„Nicht pauschal urteilen“

Vandalismus Der Geschäftsführer von Hannover 96, Martin Bader, über randalierende Fans in Bahnhöfen und beschädigte Züge auf Auswärtsreisen

Foto: Philipp von Dithfurt/dpa

taz: Herr Bader, kaum ein Wochenende vergeht ohne Sachbeschädigungen in Zügen oder Fanrandale in Bahnhöfen: Hat die Bundesliga ein Problem?

Martin Bader: Jeder Vorfall ist einer zu viel. Ob sich die Vorfälle in dieser Saison bisher bundesweit gehäuft haben, weiß ich nicht. Dass es zuletzt mehrere Vorfälle gegeben hat, in die auch Fans von Hannover 96 involviert waren, halte ich für Zufall. Ich warne davor, pauschal über Gruppierungen zu urteilen.

Bei zwei Vorfällen werden konkret 96-Fans mit Gewalt und Sachbeschädigungen in Verbindung gebracht. Sorgen Sie sich um das Image des Vereins?

Jede Berichterstattung über einen negativen Vorfall schadet uns. Aber ein Verein kann nicht für jedes Handeln eines Einzelnen verantwortlich sein. Wir kehren nichts unter den Teppich, sondern betrachten jeden Einzelfall sehr sorgsam. Alles wird mit der Polizei, unserer Fanbetreuung und dem Sicherheitsdienst abgestimmt. Jeder 96-Fan, der eine Straftat begeht, hat mit einschneidenden Konsequenzen zu rechnen.

Können Sie verstehen, wenn Polizisten genervt reagieren und die Vereine mehr in der Pflicht sehen?

Ich kann das verstehen. Das geht doch jedem so, wenn es im Umfeld von Spielen zu Ausschreitungen und Sachbeschädigungen kommt, die niemand sehen will. Wir sind im Dialog mit den zuständigen Stellen wie der Bahnpolizei, um uns einzubringen und einen Beitrag dazu zu leisten, dass solche Dinge nicht mehr passieren.

Welche Maßnahmen ergreifen Sie vereinsintern?

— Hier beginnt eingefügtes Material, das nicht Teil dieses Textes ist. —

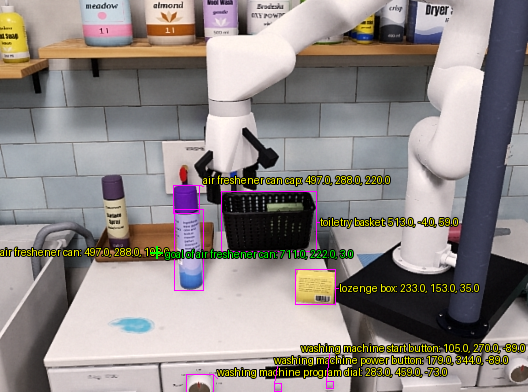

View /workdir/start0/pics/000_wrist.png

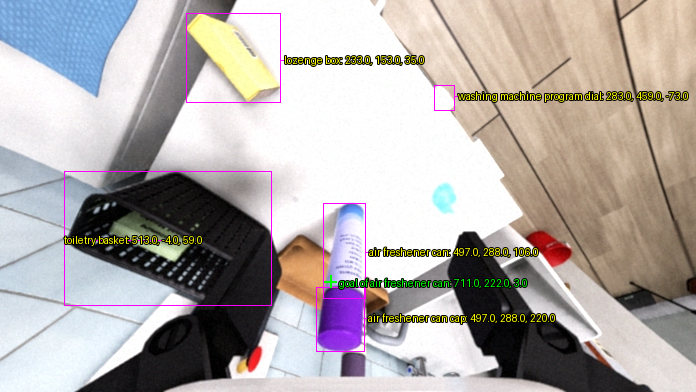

Wir tauschen uns intensiv mit den Behörden, den Fanbetreuern und unserem Fanbeirat aus. Die Fanbetreuung von Hannover 96 ist in den vergangenen Jahren ausgebaut worden. Es geht darum, bei den Fans für Verständnis zu werben und unsere Wertevorstellung klarzumachen. Fanprojekte leisten präventive Arbeit, um möglichst alle gesellschaftlichen Schichten zu erreichen.

Warum stellen Sie nicht noch mehr Fanbetreuer ein?

Wir verschließen uns nicht der Möglichkeit, die Fanbetreuung weiter aufzustocken. Aber wenn Täter ermittelt werden, die einen Zug auf dem Weg zu einem Auswärtsspiel beschädigen, geschieht das im Hoheitsgebiet der Polizei. Als Verein sorgen wir dafür, dass die Spiele selbst reibungslos über die Bühne gehen. Das klappt mit Hilfe von Ordnern und dank der engen Zusammenarbeit mit der Polizei.

Warum werden Fanreisen zu Auswärtsspielen nicht von mehr Fanbetreuern begleitet – und damit kontrollierbarer?

Martin Bader

47, ist seit dem 1. Oktober Geschäftsführer des Fußball-Bundesligisten Hannover 96. Zuvor war er elf Jahre Sportvorstand beim 1. FC Nürnberg.

Auf der An- und Abreise zu einem Auswärtsspiel bleiben unsere Möglichkeiten begrenzt. Wenn Fans individuell mit dem Regionalexpress anreisen oder mit dem eigenen Auto und dann an einer Raststätte anhalten, haben wir keinen Zugriff. Zudem sind die zuständigen Behörden und deren Personal deutlich besser geschult, wenn es darum geht, für Recht und Ordnung zu sorgen.

In der Saison 2013/14, als das Niedersachsenderby bei Eintracht Braunschweig anstand, hat es eine vorgeschriebene und stark kontrollierte Anreise gegeben. Warum geht das nicht bei allen Auswärtsspielen?

So etwas ist nicht praktikabel. Es geht bei der Fahrt zu einem Auswärtsspiel um die persönliche Freiheit von jedem einzelnen. Als Verein kann man niemanden zwingen, einen Sonderzug zu besteigen. Und wir bekommen es organisatorisch und rechtlich nicht hin, die Mehrheit der Fans bei Auswärtsfahrten zu begleiten.